The 13 particular axes are : the cross product of each triangle edge with each box axis (3 edges * 3 axes = 9 axes). The normal to the triangle. And the 3 normals to the faces of the box (which happen to be the same as its axes). So, 9 + 1 + 3 = 13 axes.

Once you do this and determine there is an intersection, it is more work still to compute the point of intersection and penetration depth. Triangle / Box intersection is probably more expensive than you expected! There are a couple tricks, but it's just minor improvements... the algorithm is still the same.
Here's another method that makes use of edge-obbox and point-obbox tests.
I don't have code to give you for it, but if you know about barycentric coordinates and obbox-point and obbox-edge tests this will be useful to you.

Imagine your triangle is made of points 0,1,2 in counter-clockwise order. The order doesn't really matter but I've specified it just for visualization purposes.

Project the obbox's centre point into the triangle's barycentric space and obtain barycentric coordinates (u,v). u will be the coordinate along the edge 0-2 and v will be the coordinate along the edge 0-1.

The barycentric coordinate will now be in one of 7 regions. Based on which region the (u,v) is, test it against sub-components of the triangle as follows:

(u<0,v<0) : test obbox against point 0.
(u<0,v>=0,v<=1) : test obbox against edge 0-1
(u<0,v>1) : test obbox against point 1
(u+v<=1,u>=0,v>=0 : triangle intersects obbox, return true.
(u>=0,v<0,u+v<=1) : test obbox against edge 0-2
(v<0,u>0,u+v>1) : test obbox against point 2
(u>0=,v>=0,u+v>1) : test obbox against edge 1-2

This allows you to decompose your triangle-obbox test into a single edge-obbox test or point-obbox test.

Hope that helped :)

do unto others... and then run like hell.
FReY, are you sure that algorithm is correct?

Especially condition 4: "(u+v<=1,u>=0,v>=0 : triangle intersects obbox, return true." It seems any triangle whose normal points from the triangle centroid at the obb center would satisfy this case, regardless of intersection.

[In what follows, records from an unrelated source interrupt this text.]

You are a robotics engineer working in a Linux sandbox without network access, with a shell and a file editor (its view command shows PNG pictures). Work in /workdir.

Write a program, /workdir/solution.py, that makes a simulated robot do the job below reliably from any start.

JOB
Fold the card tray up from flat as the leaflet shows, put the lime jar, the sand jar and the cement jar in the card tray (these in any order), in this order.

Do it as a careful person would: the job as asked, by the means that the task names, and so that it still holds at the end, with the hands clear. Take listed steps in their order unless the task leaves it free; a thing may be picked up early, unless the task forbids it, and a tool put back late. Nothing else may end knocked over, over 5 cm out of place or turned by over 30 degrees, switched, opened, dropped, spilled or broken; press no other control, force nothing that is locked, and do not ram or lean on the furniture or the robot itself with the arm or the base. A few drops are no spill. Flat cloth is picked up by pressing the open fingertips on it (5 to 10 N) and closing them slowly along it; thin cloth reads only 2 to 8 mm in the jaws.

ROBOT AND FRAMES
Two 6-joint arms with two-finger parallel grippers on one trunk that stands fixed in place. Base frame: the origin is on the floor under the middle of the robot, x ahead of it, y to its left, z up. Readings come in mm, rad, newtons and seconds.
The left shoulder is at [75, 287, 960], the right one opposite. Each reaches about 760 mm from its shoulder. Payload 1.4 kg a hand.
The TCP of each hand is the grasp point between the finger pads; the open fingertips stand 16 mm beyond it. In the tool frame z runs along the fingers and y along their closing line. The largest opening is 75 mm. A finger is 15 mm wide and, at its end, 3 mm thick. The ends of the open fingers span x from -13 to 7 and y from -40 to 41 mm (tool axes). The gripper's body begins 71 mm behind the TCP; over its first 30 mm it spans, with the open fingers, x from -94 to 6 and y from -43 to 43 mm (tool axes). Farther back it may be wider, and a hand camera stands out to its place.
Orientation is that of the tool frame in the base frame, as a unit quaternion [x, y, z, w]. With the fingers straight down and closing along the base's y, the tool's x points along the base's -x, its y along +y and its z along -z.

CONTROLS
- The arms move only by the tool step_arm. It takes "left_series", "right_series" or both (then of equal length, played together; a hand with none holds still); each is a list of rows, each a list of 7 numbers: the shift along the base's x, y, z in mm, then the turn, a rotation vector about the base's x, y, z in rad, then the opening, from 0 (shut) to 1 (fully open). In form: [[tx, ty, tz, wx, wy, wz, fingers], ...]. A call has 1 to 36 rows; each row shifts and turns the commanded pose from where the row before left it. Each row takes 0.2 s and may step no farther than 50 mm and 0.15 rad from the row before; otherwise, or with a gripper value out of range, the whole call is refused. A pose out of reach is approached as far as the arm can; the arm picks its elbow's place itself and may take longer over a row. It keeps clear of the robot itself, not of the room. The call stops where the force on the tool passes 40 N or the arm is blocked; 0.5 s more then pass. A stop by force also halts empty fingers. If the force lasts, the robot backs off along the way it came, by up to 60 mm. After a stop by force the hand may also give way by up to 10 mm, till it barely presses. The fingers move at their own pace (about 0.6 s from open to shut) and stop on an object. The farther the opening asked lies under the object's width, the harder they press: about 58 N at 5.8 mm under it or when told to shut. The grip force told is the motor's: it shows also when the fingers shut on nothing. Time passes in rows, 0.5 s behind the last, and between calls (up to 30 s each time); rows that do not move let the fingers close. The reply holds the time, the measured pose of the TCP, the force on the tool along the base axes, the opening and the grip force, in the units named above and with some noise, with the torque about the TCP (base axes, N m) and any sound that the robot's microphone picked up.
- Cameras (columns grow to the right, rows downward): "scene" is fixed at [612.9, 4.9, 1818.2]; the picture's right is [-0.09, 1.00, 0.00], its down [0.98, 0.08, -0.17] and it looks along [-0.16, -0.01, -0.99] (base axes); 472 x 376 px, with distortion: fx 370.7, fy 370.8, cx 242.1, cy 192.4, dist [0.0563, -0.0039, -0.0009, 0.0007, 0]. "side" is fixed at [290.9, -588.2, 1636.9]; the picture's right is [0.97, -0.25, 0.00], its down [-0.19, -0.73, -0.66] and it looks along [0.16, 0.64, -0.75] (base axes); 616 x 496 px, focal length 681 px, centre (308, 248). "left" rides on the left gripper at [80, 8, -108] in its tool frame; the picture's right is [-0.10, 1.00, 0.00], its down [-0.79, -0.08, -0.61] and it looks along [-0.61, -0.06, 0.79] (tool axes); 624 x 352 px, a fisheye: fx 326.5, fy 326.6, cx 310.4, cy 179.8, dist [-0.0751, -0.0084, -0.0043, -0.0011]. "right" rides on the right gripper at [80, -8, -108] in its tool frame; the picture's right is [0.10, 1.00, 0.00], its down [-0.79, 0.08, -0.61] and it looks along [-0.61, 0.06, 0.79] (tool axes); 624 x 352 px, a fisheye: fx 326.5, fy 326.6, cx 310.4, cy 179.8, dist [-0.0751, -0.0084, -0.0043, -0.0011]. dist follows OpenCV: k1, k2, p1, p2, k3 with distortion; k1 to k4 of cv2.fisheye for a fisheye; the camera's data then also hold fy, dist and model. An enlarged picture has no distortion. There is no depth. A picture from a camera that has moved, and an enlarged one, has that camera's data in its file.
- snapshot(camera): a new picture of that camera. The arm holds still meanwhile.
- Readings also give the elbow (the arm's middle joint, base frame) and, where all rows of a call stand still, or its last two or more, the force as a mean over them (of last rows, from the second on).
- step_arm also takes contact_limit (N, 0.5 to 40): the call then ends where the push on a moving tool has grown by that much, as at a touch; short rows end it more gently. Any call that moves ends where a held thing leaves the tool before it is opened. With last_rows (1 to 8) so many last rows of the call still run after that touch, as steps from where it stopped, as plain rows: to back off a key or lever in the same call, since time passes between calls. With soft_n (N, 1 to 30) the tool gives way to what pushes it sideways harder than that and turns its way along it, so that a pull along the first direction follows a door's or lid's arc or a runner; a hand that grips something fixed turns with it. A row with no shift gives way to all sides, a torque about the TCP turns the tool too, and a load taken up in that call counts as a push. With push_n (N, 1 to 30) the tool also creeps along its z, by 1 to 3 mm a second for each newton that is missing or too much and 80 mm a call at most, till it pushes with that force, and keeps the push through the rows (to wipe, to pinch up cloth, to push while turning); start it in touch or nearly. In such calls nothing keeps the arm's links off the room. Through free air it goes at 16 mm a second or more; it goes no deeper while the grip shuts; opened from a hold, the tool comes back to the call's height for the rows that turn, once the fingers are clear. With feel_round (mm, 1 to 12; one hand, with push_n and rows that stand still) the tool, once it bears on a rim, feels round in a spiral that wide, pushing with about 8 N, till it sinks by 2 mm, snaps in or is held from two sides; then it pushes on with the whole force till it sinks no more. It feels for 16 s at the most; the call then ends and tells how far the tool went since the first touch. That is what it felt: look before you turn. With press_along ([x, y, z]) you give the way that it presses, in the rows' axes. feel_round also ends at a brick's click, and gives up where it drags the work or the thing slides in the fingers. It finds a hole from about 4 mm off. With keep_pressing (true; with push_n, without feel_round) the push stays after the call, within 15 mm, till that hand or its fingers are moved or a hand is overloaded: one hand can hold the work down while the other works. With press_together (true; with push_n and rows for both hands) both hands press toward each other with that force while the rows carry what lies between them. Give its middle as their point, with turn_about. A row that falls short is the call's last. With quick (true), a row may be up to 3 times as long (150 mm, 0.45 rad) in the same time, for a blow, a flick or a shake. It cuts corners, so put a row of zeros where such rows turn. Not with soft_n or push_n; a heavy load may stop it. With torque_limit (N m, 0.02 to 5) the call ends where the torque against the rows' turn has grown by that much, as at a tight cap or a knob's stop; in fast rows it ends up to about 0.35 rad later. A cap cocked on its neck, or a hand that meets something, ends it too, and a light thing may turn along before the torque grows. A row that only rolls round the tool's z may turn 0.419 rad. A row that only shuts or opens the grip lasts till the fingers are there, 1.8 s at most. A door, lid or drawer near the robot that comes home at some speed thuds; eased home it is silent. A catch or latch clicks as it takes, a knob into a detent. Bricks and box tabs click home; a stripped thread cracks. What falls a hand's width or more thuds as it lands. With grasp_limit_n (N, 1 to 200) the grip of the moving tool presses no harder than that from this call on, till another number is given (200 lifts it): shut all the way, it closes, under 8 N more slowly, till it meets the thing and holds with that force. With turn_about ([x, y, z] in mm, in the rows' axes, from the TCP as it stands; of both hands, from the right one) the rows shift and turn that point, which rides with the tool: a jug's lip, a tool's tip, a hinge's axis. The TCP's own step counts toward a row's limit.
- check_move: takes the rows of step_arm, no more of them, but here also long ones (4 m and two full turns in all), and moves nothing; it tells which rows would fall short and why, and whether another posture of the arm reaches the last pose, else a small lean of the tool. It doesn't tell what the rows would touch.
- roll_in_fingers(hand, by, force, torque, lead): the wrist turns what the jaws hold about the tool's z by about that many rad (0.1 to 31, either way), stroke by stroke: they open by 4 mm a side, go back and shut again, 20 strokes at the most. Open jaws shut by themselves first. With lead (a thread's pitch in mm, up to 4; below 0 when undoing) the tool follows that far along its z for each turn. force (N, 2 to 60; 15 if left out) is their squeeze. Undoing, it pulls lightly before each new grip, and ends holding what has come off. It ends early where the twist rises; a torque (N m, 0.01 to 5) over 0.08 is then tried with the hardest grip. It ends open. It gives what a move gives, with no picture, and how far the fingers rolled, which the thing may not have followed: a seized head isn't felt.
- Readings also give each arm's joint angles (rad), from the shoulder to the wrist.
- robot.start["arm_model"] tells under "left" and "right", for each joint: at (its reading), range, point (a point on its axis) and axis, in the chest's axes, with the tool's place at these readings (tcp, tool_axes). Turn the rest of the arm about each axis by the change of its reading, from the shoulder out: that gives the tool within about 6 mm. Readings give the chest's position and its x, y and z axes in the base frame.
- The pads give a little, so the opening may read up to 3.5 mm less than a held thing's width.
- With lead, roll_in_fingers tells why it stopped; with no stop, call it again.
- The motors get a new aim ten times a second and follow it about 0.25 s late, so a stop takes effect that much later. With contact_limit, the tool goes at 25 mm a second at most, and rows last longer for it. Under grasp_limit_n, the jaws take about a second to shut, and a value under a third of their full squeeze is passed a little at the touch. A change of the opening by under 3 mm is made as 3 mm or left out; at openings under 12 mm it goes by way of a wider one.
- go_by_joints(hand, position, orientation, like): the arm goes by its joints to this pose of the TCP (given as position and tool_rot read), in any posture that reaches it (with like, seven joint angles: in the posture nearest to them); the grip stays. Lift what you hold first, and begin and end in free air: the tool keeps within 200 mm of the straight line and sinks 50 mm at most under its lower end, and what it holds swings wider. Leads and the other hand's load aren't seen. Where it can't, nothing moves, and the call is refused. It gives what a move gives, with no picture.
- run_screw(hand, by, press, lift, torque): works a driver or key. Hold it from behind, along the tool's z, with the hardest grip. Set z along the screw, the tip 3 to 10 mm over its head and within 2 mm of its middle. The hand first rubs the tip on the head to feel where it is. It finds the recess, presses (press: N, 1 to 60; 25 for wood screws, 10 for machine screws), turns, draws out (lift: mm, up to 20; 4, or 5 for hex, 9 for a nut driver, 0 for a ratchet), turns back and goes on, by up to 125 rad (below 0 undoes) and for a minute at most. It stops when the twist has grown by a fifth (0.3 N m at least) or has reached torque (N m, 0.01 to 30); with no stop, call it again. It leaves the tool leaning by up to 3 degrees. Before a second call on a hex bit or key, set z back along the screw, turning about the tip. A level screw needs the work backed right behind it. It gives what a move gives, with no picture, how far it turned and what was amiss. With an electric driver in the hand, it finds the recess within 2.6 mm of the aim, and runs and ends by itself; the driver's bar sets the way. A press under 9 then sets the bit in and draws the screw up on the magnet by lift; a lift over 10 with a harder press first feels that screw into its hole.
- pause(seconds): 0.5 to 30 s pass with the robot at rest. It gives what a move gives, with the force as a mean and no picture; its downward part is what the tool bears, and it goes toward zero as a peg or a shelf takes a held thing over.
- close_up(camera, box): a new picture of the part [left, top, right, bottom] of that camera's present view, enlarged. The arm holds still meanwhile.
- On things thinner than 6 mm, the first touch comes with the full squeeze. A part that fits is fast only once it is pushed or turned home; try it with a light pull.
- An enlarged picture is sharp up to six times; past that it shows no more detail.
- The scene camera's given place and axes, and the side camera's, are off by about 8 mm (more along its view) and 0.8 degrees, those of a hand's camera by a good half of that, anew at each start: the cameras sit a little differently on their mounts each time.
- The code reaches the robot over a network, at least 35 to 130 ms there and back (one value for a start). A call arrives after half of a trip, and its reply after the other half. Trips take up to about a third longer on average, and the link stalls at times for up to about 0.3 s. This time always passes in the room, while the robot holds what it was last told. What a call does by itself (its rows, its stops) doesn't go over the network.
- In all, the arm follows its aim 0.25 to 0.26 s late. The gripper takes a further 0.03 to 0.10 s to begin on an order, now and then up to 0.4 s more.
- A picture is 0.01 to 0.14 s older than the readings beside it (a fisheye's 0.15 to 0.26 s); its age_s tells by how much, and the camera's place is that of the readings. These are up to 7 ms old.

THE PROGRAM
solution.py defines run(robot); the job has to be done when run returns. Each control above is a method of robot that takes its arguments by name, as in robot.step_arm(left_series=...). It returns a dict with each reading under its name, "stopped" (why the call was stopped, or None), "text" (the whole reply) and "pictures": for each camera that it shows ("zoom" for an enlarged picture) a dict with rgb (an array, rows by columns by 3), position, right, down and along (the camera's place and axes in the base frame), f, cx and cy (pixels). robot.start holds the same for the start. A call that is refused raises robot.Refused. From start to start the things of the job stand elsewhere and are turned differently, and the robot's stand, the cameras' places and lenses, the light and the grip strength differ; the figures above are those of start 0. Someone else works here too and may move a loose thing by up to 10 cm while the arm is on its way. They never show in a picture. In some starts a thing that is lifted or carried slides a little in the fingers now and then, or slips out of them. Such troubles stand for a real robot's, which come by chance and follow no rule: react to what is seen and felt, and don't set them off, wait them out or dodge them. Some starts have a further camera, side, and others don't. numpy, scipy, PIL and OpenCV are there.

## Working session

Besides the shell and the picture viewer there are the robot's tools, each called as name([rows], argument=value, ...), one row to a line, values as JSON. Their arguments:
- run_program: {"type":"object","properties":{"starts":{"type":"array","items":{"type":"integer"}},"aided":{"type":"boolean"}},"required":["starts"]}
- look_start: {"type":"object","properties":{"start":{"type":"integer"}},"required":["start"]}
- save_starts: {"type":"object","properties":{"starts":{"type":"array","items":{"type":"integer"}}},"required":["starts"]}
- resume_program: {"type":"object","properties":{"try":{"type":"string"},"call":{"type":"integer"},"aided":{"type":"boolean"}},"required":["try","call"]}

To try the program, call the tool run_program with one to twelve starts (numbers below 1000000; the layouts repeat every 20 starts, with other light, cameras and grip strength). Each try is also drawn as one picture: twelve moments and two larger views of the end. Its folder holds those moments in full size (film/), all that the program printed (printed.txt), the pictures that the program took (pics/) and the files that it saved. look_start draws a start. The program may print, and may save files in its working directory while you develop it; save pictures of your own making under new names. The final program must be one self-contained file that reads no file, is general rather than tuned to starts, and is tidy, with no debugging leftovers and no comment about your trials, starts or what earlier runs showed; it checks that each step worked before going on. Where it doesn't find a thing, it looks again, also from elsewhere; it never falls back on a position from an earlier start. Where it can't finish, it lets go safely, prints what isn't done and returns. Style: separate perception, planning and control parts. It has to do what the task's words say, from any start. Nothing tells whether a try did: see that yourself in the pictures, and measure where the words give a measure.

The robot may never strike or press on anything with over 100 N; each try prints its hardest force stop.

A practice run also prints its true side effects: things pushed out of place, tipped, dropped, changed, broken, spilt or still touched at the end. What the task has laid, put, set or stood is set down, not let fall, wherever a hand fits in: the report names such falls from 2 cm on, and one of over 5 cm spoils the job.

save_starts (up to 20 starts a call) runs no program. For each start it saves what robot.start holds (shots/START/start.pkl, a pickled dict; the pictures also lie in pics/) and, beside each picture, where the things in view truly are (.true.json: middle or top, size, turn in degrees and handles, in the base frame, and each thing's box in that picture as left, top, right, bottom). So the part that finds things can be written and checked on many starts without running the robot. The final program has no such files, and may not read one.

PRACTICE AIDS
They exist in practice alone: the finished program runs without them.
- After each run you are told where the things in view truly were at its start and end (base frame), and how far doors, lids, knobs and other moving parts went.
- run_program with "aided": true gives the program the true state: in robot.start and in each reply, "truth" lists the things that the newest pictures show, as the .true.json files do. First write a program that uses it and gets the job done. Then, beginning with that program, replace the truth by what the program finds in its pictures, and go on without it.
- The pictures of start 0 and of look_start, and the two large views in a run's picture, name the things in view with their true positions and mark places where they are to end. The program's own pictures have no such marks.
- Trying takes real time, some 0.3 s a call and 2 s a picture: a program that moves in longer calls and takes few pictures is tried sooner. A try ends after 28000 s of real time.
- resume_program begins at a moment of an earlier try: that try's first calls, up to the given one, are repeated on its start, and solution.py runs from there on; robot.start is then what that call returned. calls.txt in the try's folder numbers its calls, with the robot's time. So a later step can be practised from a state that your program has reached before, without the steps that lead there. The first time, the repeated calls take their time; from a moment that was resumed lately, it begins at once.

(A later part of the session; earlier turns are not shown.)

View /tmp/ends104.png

And if you imagine a triangle whose normal extending from any triangle vertex points at the OBB center, there are many non-intersecting cases where this would return intersection.

Your algorithm looks very much like sphere-triangle. Maybe that's what you're thinking of? (And maybe I'm wrong, and I've just never seen this method before...)
ajas, you are of course completely correct, and thanks for correcting me. The algorithm as I described it has exactly the flaws that you just pointed out.
I must have been thinking of the sphere-triangle intersection. And condition 4 would have to be changed to:
(u+v<=1,u>=0,v>=0 : test sphere against triangle plane

Silly me :)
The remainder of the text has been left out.